1. Mike Singletary
Singletary was hired for his ability to lead. He showed a knack for rallying his players when the chips were down. He established a culture of accountability where underperforming players were held to a higher standard. It wasn’t his X’s and O’s he was hired for, but his intensity, his passion and his ability to speak the players’ language.
The elements that saw him hired are now being tested. His intensity turned to intimidation when he jumped all over reporter Dennis O’Donnell for doing his due dilligence during an interview. His inspiration seems like bluster, unable to motivate his players out of the doldrums in blowout losses. Iit’s unclear whether his message still resonates with his players, and part of that is due to his loyalty turning to stubbornness. Loyal to a fault, he supported Jimmy Raye up until the moment that he (or Jed York, depending on your feeling) decided Raye must go. Raye’s lack of creative playcalling, mixed with opponents calling out the plays before they were called, has resulted in an offense with little confidence in its coaching staff.
Now, whether prompted by ownership or not, Singletary has released Jimmy Raye and promoted Mike Johnson to Offensive Coordinator. He has already praised Johnson, talking about how he expects the new playcaller to better utilize his talent, tailor the offense to utilize his players’ strengths, and bring some much-needed energy and creativity to that side of the ball.

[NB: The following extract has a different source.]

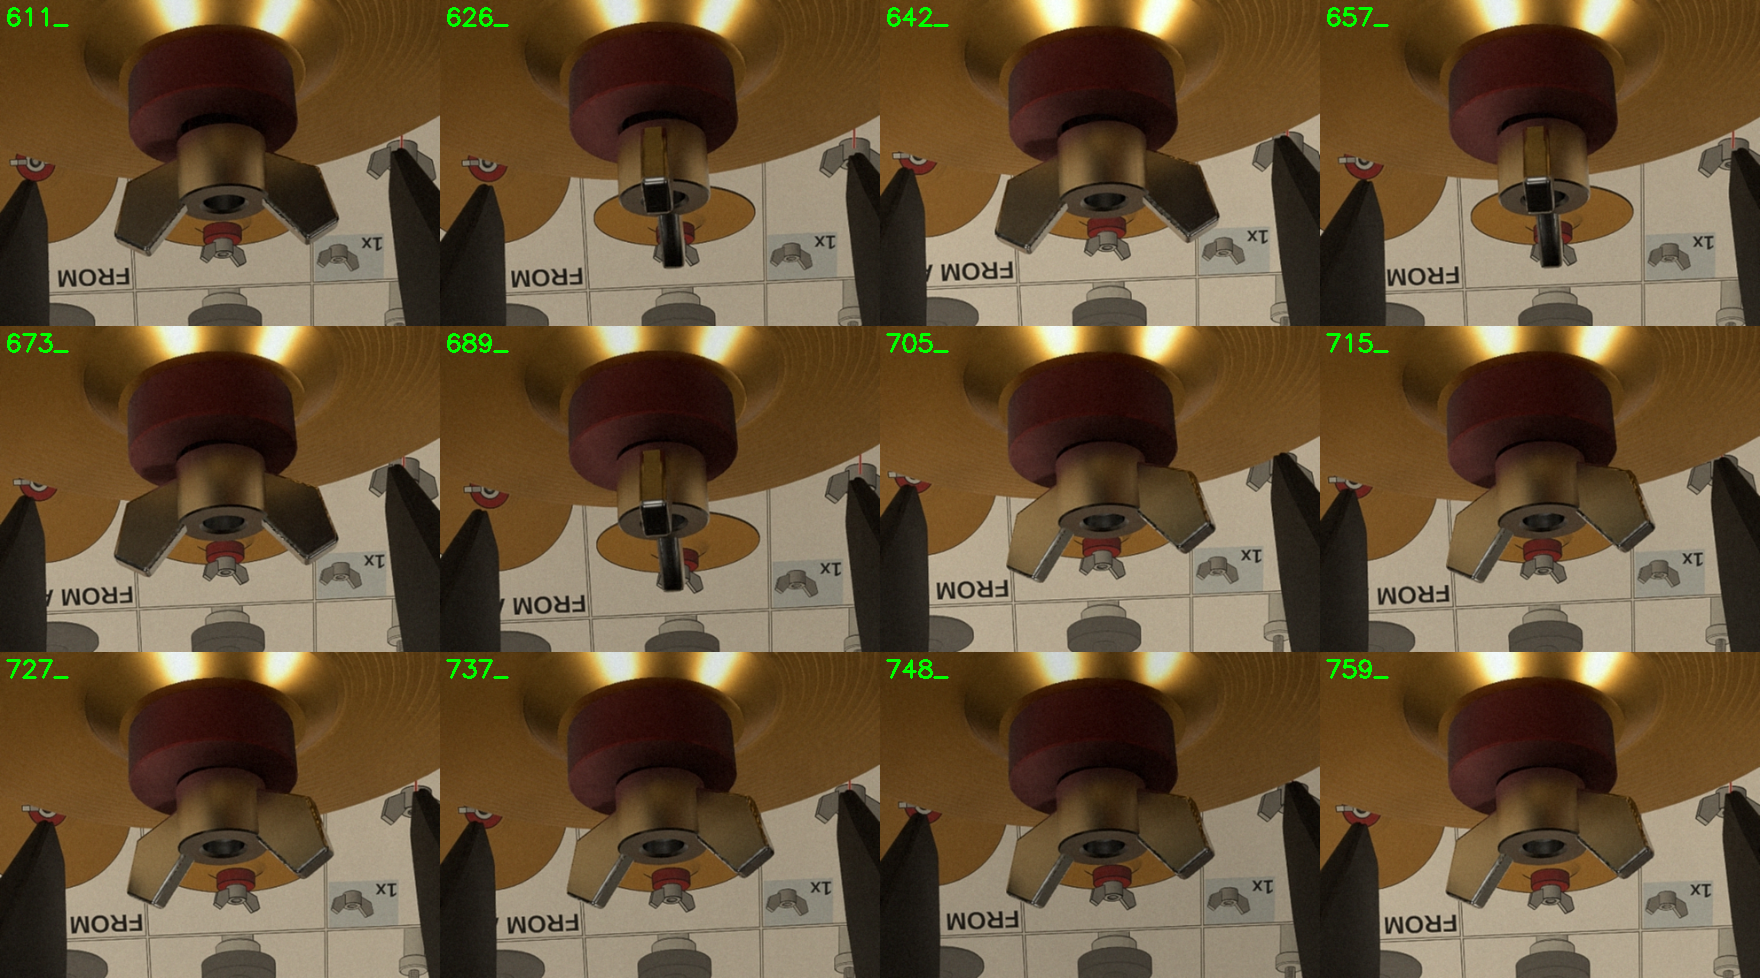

Singletary must now rally his players, convince them to trust the coaches once more, and lean more toward inspiration than criticism.
Mike Sando of ESPN has written a very good piece on how Singletary must adapt his leadership style.
2. Alex Smith
Alex Smith has stepped up his game slightly. His position as a team leader was cemented during camp. He came out strong against Seattle but failed to capitalize on scoring opportunities. He had the best game of his career against the Super Bowl champions, and kept the 49ers in strong contention. He struggled to get going against Kansas City. Three weeks in, we still know little more about Smith than we did coming into this season.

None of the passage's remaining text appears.